• Care Home
  • Care home

Springfield Care Home

Overall: Good read more about inspection ratings

72-74 Havant Road, Emsworth, Hampshire, PO10 7LH (01243) 372445

Provided and run by:
Springfield Health Services Limited

Report from 21 February 2024 assessment

On this page

Effective

Good

Updated 17 April 2024

During our assessment we found people were at increased risk of harm because risks associated with people’s support needs had not always been assessed, monitored or mitigated safely. This resulted in a breach of Regulation. Systems were in place to ensure consent to care and treatment, assessment of people’s needs and support to live healthier lives. Staff teams and external services usually worked well together. The majority of people, family members and external health and social care professionals told us they felt the service was effective. However, not all staff we spoke with were aware of the assessments in place to meet people’s needs.
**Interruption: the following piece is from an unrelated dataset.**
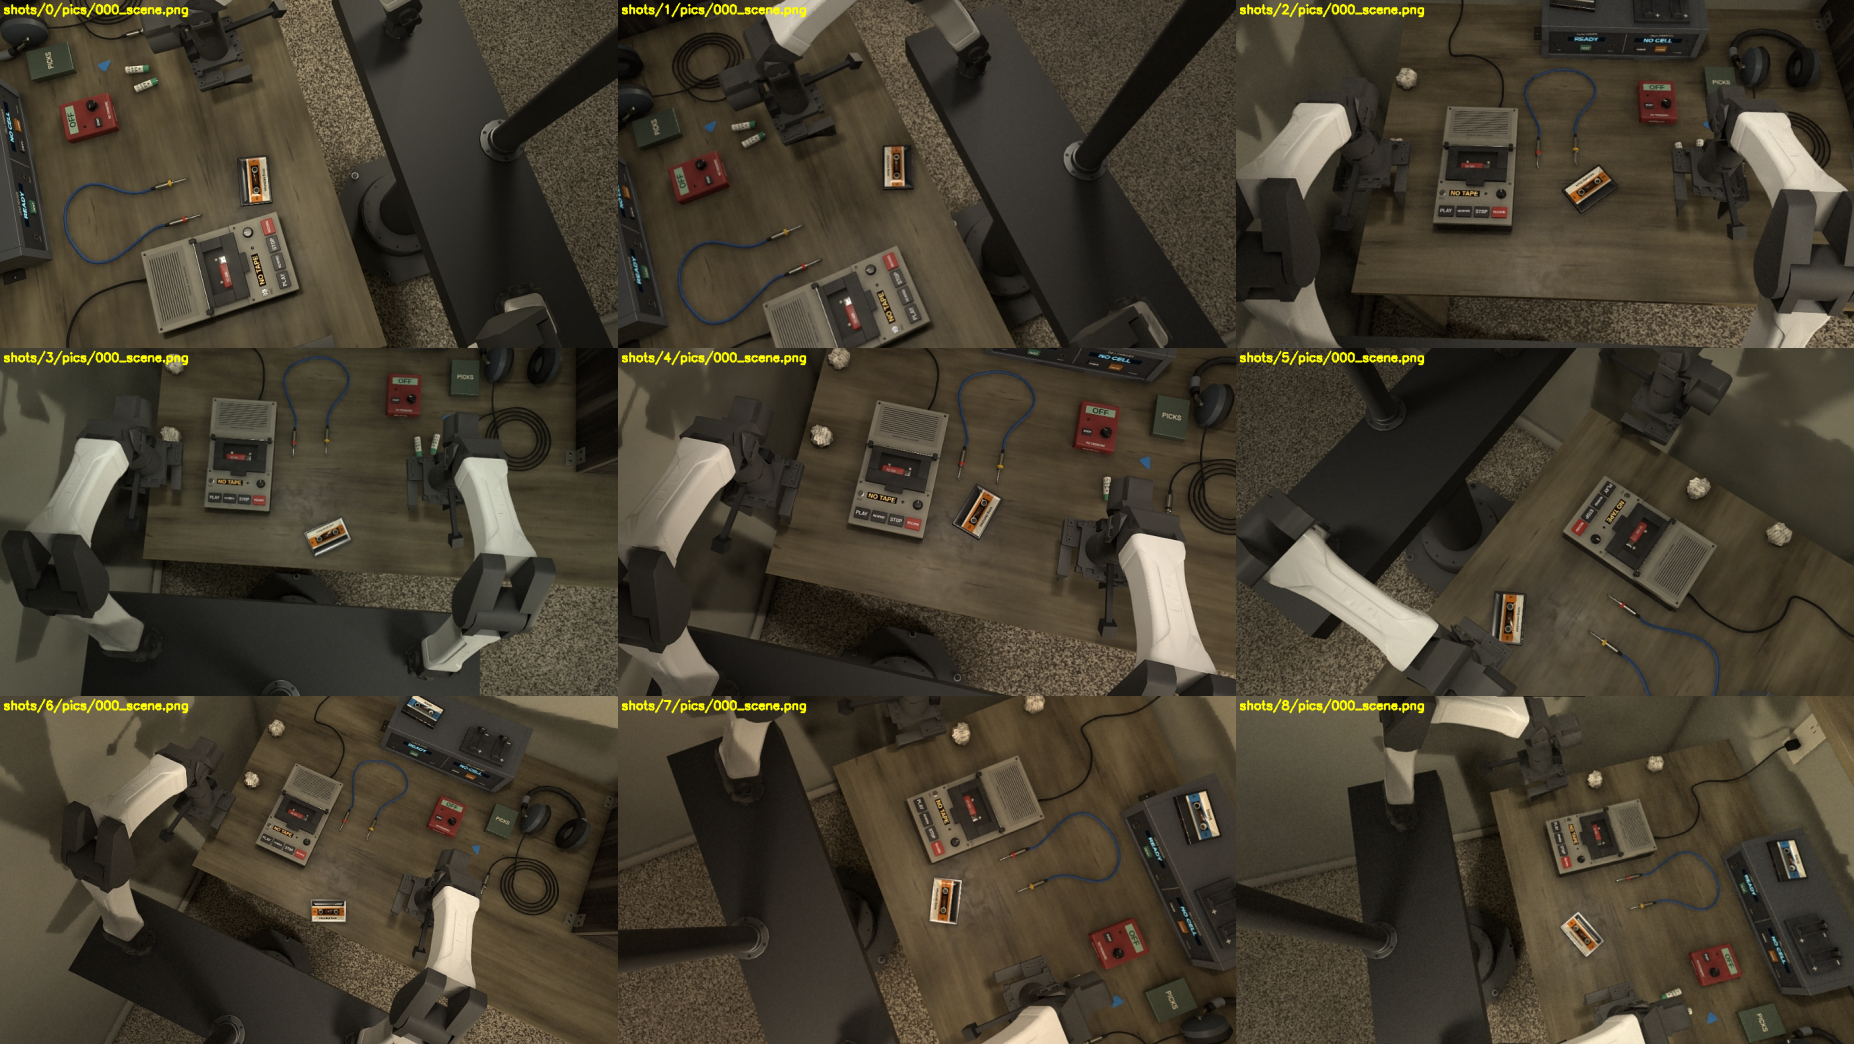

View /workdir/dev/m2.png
This service scored 71 (out of 100) for this area. Find out what we look at when we assess this area and How we calculate these scores.

Assessing needs

Score: 3

We did not look at Assessing needs during this assessment. The score for this quality statement is based on the previous rating for Effective.
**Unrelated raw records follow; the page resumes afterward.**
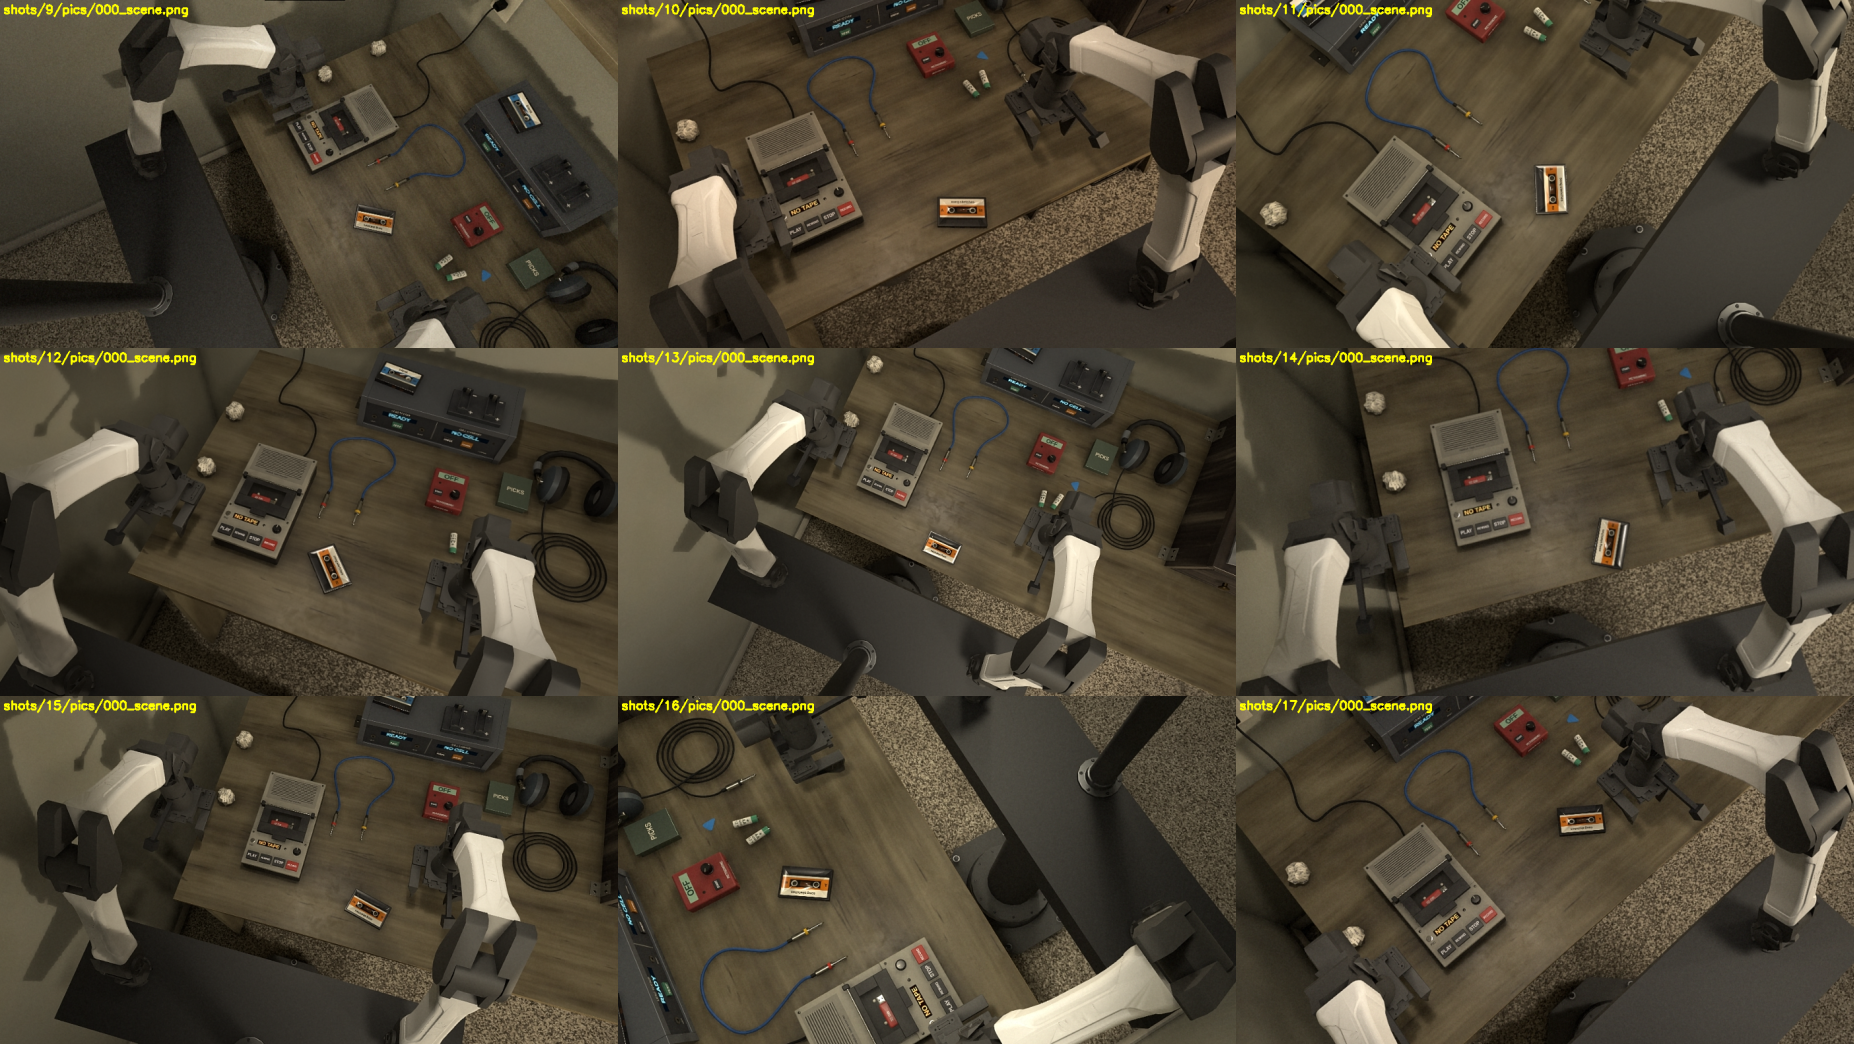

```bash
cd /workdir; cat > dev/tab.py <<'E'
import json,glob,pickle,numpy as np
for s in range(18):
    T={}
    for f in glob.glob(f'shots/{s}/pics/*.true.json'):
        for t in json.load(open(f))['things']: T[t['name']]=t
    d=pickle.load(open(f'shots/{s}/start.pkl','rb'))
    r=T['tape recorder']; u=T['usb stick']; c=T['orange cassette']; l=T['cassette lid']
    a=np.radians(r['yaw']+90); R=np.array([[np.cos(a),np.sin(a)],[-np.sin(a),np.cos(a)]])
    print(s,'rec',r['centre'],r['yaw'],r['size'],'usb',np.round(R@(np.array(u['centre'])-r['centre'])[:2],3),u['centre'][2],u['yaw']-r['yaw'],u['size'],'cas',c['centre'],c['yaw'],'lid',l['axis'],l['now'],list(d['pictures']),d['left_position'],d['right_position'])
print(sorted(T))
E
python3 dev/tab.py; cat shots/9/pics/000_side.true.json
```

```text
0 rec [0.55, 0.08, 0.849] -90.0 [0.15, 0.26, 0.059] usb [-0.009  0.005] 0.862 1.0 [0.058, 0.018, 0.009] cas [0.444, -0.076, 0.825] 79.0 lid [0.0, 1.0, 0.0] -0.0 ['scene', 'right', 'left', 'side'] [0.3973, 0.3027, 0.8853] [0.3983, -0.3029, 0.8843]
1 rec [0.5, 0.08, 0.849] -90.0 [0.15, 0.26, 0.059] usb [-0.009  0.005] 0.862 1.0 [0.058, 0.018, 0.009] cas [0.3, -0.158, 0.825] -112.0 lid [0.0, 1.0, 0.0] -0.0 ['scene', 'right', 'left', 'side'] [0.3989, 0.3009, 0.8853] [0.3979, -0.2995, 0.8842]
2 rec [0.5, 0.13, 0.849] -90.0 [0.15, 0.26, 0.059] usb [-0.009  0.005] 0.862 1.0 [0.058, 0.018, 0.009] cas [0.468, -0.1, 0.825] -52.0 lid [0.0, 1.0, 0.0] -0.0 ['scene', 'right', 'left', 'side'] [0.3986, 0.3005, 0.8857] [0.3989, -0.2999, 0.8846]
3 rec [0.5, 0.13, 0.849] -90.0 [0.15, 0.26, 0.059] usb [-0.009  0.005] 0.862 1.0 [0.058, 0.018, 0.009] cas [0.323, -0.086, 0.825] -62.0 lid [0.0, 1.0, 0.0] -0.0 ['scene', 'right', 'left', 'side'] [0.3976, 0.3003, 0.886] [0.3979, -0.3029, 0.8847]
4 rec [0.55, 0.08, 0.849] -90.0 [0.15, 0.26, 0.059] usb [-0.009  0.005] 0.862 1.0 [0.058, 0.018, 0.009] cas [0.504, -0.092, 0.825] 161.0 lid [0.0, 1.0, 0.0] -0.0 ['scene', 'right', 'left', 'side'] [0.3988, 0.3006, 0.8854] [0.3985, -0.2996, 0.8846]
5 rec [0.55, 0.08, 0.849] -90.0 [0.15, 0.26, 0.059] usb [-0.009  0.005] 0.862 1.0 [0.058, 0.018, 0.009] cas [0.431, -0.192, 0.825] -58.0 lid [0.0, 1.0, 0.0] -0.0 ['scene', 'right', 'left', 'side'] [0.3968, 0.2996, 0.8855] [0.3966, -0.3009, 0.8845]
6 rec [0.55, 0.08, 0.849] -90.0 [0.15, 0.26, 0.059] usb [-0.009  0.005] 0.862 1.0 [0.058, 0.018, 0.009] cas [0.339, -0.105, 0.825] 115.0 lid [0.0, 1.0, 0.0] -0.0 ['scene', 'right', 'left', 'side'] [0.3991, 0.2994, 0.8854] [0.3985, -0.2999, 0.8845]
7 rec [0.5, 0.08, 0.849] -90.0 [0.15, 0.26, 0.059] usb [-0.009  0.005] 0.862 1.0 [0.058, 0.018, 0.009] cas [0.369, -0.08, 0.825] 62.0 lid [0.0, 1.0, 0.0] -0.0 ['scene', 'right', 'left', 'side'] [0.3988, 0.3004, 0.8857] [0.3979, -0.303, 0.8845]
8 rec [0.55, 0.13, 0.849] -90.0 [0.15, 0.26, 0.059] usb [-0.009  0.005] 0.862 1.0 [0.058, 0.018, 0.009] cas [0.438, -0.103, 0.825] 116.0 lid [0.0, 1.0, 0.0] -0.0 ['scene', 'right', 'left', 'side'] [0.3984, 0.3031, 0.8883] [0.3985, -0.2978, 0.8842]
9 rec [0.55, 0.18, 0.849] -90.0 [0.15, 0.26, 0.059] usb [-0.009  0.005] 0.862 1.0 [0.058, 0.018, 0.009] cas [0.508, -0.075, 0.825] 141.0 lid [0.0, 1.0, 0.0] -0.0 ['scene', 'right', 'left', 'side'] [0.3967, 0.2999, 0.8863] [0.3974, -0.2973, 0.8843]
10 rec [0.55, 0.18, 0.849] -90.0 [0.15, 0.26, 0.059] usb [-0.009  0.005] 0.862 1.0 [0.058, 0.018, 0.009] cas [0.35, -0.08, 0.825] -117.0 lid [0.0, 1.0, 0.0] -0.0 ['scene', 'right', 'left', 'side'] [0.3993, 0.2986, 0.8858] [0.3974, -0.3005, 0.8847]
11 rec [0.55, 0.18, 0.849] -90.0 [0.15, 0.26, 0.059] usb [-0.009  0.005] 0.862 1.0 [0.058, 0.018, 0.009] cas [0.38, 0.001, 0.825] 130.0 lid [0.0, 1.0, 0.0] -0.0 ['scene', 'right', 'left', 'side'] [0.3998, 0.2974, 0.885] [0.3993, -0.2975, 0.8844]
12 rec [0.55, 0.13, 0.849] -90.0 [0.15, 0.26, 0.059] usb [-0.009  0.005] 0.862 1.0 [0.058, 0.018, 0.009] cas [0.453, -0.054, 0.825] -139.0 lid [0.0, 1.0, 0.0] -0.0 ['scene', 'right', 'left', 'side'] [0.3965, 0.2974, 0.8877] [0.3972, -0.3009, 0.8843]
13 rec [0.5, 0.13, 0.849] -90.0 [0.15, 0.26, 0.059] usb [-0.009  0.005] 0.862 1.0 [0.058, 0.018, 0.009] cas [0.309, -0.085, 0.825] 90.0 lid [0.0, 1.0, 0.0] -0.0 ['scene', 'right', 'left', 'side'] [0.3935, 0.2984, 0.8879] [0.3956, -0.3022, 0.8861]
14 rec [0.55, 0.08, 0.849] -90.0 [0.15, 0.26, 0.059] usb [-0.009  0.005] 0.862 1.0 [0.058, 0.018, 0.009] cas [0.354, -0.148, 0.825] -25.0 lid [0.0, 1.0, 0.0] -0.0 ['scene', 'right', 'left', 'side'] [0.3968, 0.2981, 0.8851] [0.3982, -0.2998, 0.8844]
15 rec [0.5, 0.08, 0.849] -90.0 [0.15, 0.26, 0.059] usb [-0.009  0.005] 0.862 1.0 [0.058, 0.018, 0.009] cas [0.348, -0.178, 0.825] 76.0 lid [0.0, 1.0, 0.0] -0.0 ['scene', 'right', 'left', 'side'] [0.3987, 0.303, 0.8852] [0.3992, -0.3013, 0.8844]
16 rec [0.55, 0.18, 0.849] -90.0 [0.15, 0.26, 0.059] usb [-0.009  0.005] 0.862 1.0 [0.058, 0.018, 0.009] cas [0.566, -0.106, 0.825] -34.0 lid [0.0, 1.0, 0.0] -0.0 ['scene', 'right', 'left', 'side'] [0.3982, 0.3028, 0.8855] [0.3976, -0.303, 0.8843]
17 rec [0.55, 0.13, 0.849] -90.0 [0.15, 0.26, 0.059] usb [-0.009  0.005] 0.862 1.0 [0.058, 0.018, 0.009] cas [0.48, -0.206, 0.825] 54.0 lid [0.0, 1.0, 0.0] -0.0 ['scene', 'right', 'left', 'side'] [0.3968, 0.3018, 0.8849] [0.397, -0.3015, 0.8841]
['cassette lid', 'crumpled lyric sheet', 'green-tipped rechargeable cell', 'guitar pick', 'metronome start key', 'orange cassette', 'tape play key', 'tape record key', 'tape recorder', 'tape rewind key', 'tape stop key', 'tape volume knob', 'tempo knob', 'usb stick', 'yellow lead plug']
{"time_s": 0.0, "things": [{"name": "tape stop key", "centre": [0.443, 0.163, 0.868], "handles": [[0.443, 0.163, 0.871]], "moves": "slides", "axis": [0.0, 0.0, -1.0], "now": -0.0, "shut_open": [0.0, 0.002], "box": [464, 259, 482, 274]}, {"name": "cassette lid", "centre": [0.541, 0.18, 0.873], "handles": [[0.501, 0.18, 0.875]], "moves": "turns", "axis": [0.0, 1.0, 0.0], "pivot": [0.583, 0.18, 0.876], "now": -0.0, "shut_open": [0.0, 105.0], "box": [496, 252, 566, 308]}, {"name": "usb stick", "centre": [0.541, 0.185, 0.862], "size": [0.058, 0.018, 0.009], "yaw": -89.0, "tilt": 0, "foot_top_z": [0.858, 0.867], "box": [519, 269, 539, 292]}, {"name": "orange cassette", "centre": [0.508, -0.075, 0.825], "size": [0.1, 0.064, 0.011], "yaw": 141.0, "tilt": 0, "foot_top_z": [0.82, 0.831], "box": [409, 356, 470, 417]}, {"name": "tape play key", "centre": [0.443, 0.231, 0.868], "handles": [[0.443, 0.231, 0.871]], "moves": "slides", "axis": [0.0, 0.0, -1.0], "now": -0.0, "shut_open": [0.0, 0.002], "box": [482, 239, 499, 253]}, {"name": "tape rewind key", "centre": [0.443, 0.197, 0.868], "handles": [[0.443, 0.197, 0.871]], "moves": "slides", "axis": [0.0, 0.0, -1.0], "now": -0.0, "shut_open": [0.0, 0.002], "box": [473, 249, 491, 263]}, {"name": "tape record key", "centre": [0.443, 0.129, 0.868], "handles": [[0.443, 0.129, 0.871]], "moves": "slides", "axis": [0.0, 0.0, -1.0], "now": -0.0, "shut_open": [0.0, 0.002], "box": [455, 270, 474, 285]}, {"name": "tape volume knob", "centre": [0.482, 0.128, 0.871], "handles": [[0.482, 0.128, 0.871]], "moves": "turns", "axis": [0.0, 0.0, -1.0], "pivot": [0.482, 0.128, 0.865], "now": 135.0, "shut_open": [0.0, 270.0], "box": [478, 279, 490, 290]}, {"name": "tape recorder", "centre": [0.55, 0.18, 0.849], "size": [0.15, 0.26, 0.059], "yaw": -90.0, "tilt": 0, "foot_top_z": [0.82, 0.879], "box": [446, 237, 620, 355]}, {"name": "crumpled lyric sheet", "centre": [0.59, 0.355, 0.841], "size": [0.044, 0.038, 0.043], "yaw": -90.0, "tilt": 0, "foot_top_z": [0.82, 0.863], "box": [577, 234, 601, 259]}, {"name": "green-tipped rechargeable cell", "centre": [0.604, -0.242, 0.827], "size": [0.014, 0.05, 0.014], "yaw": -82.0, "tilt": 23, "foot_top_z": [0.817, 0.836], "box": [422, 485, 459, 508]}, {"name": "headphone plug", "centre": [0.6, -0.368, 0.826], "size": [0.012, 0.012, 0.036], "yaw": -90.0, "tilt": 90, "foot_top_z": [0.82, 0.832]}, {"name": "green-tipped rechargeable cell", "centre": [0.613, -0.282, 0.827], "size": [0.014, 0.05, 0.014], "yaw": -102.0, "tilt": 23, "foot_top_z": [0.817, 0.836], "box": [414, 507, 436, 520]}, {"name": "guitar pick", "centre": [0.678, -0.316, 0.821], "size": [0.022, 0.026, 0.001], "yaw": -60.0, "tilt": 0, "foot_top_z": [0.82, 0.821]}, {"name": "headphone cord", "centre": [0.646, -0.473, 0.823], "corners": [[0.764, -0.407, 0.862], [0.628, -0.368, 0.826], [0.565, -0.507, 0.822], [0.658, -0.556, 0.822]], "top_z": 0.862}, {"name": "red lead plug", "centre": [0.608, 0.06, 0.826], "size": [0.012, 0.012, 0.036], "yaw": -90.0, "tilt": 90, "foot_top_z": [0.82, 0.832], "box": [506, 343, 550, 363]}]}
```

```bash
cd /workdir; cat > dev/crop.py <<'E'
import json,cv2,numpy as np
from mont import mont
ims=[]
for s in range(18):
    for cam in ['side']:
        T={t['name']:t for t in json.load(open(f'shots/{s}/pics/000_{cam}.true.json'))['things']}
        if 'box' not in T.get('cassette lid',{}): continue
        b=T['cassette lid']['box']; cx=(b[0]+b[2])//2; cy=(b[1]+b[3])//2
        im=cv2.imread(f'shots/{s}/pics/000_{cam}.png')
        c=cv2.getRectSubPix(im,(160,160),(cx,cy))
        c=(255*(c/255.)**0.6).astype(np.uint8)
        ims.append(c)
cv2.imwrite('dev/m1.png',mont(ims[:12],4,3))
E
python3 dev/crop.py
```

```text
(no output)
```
Delivering evidence-based care and treatment

Score: 2

People told us they had plenty to eat all times of the day, sometimes too much which they said could be overwhelming. We saw copies of menus and people told us they could choose their meals.

Not all senior staff were aware of RESTORE2 (a physical deterioration and escalation tool for care/nursing homes), although it was referenced in the provider’s policies. Not all staff supporting people to eat, were aware of people's dietary requirements. This meant that all people who had been assessed as being at risk when eating had pureed food. Whereas other options may have been more appropriate for their needs.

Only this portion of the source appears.